That is the query Barron YoungSmith, an intern at The New Republic, poses at the magazine’s website this week.  (YoungSmith is a 2006 Brown University graduate, incidentally.  And some people were amazed that 39-year-old Rick Perlstein was fascinated enough by the Nixon era to devote six years to a book about the period.) 
The “it,” in this case, is nothing less than the post-1960 conservative revolution.  After noting the differing theses of Perlstein’s Nixonland and Sean Wilentz’s The Age Of Reagan, YoungSmith proposes a synthesis: “Nixon’s government was like pagan Rome, while Reagan’s was like the Christian Empire after Constantine.”  He explains that while Richard Nixon set up the “physical infrastructure” of the conservative resurgence (ie, the “electoral coalition, tactics, cultural tropes”), it was Ronald Reagan who infused it with “conservative ideology” and “turned Nixon’s machine to new ends.”  

And elsewhere at the magazine’s site, Wilentz and Perlstein themselves debate the question, in the exchange-of-letters format familiar to Slate readers.  Anyway, Wilentz has started to do so. His initial contribution argues that one element of the infrastructure YoungSmith discusses, the switch of the “solid South” from Democratic to Republican, was not a done deal by the end of the Nixon era, pointing out that Carter won the whole area (except Virginia, where he lost by less than two points) in 1976.   Interestingly, Wilentz is sure that had it not been for Watergate, Nixon would have been unchallengeably the dominant American political figure of recent times, or, as he puts it, had the scandal never happened his book could have been titled The Age Of Nixon rather than The Age Of Reagan (which, Wilentz assures us, will end this year no matter who’s elected).
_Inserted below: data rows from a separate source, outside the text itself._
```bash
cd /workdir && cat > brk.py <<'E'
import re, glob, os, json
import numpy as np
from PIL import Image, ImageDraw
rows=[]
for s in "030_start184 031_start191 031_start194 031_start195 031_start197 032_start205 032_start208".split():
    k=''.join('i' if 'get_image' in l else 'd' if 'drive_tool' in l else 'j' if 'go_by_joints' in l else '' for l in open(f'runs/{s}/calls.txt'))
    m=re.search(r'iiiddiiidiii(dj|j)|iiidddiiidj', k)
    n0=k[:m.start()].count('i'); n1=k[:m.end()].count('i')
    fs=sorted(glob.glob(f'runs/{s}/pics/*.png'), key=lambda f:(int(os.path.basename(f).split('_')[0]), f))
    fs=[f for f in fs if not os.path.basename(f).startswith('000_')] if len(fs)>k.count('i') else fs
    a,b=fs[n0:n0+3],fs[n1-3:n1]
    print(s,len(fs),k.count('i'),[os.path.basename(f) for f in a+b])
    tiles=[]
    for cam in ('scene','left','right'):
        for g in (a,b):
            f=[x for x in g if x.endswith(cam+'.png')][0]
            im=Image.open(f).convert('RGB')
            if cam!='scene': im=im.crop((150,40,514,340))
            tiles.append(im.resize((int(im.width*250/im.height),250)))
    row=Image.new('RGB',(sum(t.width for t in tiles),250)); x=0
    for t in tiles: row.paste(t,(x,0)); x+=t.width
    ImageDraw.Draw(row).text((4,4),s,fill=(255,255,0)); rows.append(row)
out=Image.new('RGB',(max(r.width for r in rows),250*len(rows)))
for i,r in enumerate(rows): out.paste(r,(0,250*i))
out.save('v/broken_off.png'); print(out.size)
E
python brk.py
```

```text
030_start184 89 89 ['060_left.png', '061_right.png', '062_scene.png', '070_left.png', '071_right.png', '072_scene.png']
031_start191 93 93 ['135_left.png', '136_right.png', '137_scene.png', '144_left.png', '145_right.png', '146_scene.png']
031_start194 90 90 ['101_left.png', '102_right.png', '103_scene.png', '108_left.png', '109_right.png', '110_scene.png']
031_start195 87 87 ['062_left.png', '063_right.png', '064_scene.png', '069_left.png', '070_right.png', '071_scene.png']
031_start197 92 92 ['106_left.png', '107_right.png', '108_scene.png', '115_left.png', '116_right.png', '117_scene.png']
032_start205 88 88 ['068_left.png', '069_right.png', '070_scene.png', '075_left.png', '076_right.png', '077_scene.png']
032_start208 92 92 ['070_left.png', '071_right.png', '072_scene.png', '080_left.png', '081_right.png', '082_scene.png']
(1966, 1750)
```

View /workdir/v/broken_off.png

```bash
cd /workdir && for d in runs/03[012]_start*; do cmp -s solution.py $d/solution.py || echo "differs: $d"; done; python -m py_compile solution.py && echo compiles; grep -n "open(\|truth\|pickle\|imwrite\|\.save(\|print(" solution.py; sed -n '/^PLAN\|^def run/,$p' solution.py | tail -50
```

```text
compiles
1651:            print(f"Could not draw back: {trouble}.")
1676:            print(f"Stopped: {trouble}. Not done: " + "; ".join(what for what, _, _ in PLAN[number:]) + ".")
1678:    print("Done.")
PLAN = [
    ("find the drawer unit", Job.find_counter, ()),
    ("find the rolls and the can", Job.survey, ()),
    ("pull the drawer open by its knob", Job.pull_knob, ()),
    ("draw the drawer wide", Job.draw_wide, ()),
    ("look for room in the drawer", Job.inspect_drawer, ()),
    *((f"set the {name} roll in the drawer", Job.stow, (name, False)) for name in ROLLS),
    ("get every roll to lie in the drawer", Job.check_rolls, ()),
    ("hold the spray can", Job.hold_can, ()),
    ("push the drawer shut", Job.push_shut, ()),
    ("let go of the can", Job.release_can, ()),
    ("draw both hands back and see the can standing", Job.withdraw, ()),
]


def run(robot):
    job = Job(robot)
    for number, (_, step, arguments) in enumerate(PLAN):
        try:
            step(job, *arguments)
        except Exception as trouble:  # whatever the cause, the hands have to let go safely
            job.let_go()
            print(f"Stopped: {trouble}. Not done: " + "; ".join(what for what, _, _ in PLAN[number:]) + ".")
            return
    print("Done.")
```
So far Perlstein hasn’t replied but stay tuned.

Speaking of Nixonland, John Coyne Jr., a leading figure of National Review’s 1960s heyday and former speechwriter and assistant to Vice President Agnew and Presidents Nixon and Ford, wrote a perceptive review of that book in last Sunday’s Washington Times.  (Thanks to Jonathan Movroydis for the heads-up about this.)